Отторгни же меня от себя, и да не будет конца Твоему возмездию, как нет конца моей гордыне: ведь и в вечной муке я все еще пребуду — я!

Как единственного дара, прошу Твоего правого осуждения, чтобы, видя непреклонность моего греха, я был утешен радостным знанием моей вечной обреченности».

И вот — вслед за этой молитвой — непоколебимая уверенность, что молитва исполнена.

Что же дальше — incipit tragoedia[26]?

12

Нет. Если есть Бог, то невозможна последняя, трагическая предоставленность человека самому себе; неосуществимо и немыслимо пребывание вне Его воли, вне Его силы, вне Его славы: «Камо пойду от духа Твоего и от лица Твоего камо бежу?» Даже осуждение не может отрешить от Него: «аще сниду во ад, Ты тамо еси».

Так и в рассматриваемом случае. Радостное согласие на свое вечное осуждение, вольное утверждение своей отторгнутости от Бога — это лишь особая форма глубочайшей к Нему причастности: причастность Его славе через свое унижение.

Здесь побежденный вольно становится на сторону победителя и, отрекаясь от себя, торжествует с ним: моя обреченность — Его могущество, моя вечная мука — Его вечная радость, мое осуждение — Его правота. И вот, по остриям пламенных антитез с неизбежностью осуществляется перенесение центра тяжести с себя — на Него: мучась в себе, радуюсь в Нем.

13

Это перенесение центра тяжести с себя на Бога — основной, неустранимый момент всякого христианского духовного опыта; оно неизбежно предопределяется самым актом признания абсолютного и совершенного божества. Даже мятеж и богоборство верующего уже несет в себе свое самоосуждение: хочет он того или не хочет — он уже заранее на стороне Того, против кого борется. Цельное самоутверждение человека становится невозможно. И та тяжесть, которая полностью ложится на плечи язычника, — легка для христианина: Иной, Властный принял на себя его бремя. Христианин не может ни цельно страдать, ни цельно радоваться: собственная боль и собственная радость уже не принадлежат ему до конца. Его центр тяжести — не в нем самом. И мир он видит по-иному: центр тяжести всех вещей — тоже не в них; они перестали быть собою.

Так во всех формах христианского опыта, включая и тот предельный случай, который мы искусственно построили.

14

Но трагедия начинается именно там, где есть окончательное самоутверждение и сознание полной ответственности за себяперед одним собою: нет и не может быть возможности сложить с себя это бремя, перенести его на другого.
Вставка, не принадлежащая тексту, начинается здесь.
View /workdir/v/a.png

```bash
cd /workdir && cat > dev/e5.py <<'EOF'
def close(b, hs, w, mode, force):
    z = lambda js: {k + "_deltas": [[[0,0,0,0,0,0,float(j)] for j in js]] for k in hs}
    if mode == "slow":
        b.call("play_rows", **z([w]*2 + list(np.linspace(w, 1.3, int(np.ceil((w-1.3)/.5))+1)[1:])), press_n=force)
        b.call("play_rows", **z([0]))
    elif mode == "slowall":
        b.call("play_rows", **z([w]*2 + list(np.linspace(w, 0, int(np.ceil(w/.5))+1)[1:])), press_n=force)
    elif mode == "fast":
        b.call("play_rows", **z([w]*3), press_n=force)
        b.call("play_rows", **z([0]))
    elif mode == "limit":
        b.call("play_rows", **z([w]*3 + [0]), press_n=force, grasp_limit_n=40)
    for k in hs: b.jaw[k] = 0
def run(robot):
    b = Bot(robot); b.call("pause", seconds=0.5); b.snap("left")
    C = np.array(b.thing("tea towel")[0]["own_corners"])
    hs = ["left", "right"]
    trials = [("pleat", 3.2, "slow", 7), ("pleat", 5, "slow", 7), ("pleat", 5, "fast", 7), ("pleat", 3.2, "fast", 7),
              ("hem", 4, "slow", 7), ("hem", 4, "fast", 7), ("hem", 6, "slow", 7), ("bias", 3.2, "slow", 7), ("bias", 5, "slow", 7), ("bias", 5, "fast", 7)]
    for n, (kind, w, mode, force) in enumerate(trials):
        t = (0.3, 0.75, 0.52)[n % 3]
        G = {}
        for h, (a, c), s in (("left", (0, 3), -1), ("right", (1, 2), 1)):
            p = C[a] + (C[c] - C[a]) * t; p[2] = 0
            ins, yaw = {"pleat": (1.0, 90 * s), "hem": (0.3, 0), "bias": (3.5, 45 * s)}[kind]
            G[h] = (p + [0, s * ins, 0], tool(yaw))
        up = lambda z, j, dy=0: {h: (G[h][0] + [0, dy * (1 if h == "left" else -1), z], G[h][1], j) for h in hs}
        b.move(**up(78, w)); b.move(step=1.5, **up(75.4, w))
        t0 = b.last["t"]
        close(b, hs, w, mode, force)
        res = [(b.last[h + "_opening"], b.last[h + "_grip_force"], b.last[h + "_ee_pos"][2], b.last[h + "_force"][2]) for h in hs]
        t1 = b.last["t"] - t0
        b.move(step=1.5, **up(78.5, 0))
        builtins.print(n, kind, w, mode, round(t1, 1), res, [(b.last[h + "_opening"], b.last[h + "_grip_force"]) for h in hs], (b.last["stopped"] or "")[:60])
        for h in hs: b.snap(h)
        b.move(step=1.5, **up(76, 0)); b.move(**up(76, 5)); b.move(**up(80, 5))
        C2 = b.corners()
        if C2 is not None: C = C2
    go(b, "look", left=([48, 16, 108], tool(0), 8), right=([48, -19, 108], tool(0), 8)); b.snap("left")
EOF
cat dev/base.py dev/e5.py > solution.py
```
Но в мою задачу не входит положительная характеристика трагического сознания; достаточно было показать его коренную противоположность христианскому.

Христианство а-трагично по самой своей сущности. Соединить можно только поддельное христианство с поддельной трагедией. Между подлинным христианством и подлинной трагедией — надо выбирать — Tertium поп datur[27]. А привычное движение нашей мысли — искать повсюду tertium: тезис = антитезис = синтез, тезис = антитезис = синтез… — и так, с легкостью, во всем.

Здесь же нет и не может быть синтеза. Невозможно ни примирение, ни нейтральность. Надо быть или с христианством — против трагедии, или с трагедией — против христианства.

Два облика Валери

1

Библиофильство далеко не всегда безобидно. Во Франции, например, оно начинает принимать формы прямо-таки угрожающие. Целый ряд книг — и, порою, очень существенных — издается только для собирателей и заранее оказывается изъят из общего пользования.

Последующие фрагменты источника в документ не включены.